安西侯的情况不容再拖,夏静月目光凝重地从众多官员与侍卫中掠过,他们之中,谁是凶手?
凶手藏在其中,若是在夏静月医治的时候突然发难,到时别说救人了,说不定还得多死几个人。别忘了,这些毒箭有一支就有可能有两支、三支。
窦士疏的目光接触到夏静月的担忧,悲愤的思绪立即清醒了下来,马上组织起安西侯府的侍卫,先将众人的箭支强行没收掉,然后将他们驱逐到另一边。
这些官员自然不答应,其中有一些人的身份比安西侯还高,觉得窦士疏的行为冒犯了他们。
譬如定国公,他怒斥着窦士疏的行为:“窦世子,令尊中箭我们也深为悲痛,但你凭什么强行没收我们的箭,还把我们当成下人一般驱赶?就是你父亲还清醒着,也得对老夫毕恭毕敬,不敢如此猖狂行事!”
面对定国公的指责,还有其他官员的不满,窦士疏冷冷一笑,目中掠过一丝阴狠。他锵的一声抽出宝剑,寒光一闪,将一棵大树劈下,“谁若不退,当如此树!”
定国公等被窦士疏表现出来的强势震住了,眼前的窦士疏与往常那个游戏人间的安西侯世子仿若两人。他们只道窦士疏如君子社的那帮公子一样,只会吟吟诗,写写字,不曾想,虎父无犬子,这杀气丝毫不比安西侯弱多少。

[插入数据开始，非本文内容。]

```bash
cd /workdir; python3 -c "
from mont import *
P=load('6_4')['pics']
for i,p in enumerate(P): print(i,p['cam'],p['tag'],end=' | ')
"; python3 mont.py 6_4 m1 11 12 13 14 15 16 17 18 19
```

定国公敢出言指责,正是以为窦士疏是个温文公子,这一变故,大大地出乎他的意料之外。
与安西侯私交不错的陈大人说道:“安西侯爷突然中箭,箭中又带毒,凶手是谁,我们谁都逃不了嫌疑。侯爷能救回来再好不过,若是有什么三长两短的,谁负责得起?不如就依窦世子所言,我们退开来一边,让夏女官安心救治。”
说完,这位官员主动退到百步之外。
有了第一个后退的人,就有第二个,慢慢地,全部都退到百步之外。
窦士疏手一挥,众侍卫将夏静月与安西侯围成一圈,以人肉为盾,不令任何人打扰夏静月的救治,
“洪大人,那群野猪都冲往营地去了,我们不回去救驾吗?”同知李简大人焦急地望着营地的方向,提醒中军右都督洪大人说道。
洪都督虽然关心安西侯的情况,但皇帝明显比一个侯爷重要多了,马上向其他官员一抱拳,说道:“本将先去救驾了!”